Department of Education Proposes New PLUS Loan Standards
Career College Central summary:
The U.S. Department of Education is proposing new eligibility requirements for Parent PLUS loans. Under draft regulatory language sent this week to members of the department’s negotiated rule making panel, parents would generally be barred from taking out PLUS loans if they have any type of debt exceeding $2,085 that is 90 or more days delinquent or that has been sent to a collection agency or charged off. The proposal also changes the look-back period for that “adverse credit” history from five years to two years.
Under a separate policy change that goes into effect July 1, families that are denied a Parent PLUS loan because of an adverse credit history may appeal to the Education Department, which can then provide the loan if there are "extenuating circumstances."
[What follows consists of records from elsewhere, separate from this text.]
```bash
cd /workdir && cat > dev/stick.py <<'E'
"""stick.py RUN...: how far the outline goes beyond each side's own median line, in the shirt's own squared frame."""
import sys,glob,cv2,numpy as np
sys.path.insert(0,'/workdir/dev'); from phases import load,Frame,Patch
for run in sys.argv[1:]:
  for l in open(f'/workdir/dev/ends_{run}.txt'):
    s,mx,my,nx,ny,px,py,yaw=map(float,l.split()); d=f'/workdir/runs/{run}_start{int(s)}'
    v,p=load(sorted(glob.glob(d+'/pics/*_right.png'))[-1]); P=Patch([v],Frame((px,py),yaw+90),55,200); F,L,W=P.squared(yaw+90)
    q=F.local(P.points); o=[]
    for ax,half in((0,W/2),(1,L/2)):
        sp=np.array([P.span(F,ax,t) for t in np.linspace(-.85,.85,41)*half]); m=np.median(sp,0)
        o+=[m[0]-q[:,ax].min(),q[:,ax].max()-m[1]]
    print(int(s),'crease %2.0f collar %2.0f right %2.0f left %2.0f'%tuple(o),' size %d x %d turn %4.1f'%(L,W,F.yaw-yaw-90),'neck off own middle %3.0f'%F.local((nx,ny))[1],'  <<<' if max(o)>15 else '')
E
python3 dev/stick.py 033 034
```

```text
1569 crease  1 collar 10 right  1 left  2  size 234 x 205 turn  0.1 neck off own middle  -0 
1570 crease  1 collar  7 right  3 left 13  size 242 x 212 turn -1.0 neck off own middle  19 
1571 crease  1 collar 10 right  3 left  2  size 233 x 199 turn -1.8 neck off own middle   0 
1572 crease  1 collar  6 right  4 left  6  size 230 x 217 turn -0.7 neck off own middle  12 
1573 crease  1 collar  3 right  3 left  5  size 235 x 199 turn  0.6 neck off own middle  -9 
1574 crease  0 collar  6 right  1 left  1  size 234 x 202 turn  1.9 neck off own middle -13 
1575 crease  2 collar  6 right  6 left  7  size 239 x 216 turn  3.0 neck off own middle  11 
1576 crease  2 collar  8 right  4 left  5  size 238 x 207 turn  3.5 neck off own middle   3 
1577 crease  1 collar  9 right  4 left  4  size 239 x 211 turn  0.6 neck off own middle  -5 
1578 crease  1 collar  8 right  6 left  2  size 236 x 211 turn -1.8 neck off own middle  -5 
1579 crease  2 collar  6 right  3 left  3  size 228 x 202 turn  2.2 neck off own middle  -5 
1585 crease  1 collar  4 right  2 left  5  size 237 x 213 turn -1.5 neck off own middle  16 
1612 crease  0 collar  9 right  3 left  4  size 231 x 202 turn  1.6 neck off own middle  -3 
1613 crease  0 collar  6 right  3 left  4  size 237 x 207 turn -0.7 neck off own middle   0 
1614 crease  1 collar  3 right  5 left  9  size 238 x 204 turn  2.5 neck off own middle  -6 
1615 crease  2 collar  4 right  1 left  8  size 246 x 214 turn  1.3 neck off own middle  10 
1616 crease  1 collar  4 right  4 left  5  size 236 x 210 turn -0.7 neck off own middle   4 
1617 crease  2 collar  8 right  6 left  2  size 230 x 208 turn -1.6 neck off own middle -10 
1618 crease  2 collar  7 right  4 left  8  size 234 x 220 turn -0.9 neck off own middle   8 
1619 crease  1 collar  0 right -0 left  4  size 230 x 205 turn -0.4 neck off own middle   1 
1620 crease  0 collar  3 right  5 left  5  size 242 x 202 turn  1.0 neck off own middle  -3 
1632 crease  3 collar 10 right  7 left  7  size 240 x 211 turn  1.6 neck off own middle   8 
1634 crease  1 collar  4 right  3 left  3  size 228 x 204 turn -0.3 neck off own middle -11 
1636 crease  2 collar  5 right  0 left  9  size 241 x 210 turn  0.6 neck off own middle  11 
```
The department’s standards for obtaining a PLUS have been a source of controversy since at least 2011, when officials quietly tightened the requirements. Leaders of historically black colleges and universities and for-profit colleges — which enroll large numbers of students who rely on PLUS loans — have said the changes were denying underserved students access to the loans they need to pay for college. Presidents of black colleges, in particular, have pushed the Obama administration to make it easier for families to access the loans. Some consumer advocates and think tanks, on the other hand, argue that the department should keep its credit standards — or even tighten them further — so that parents aren’t saddled with large amounts of debt that they cannot possibly repay.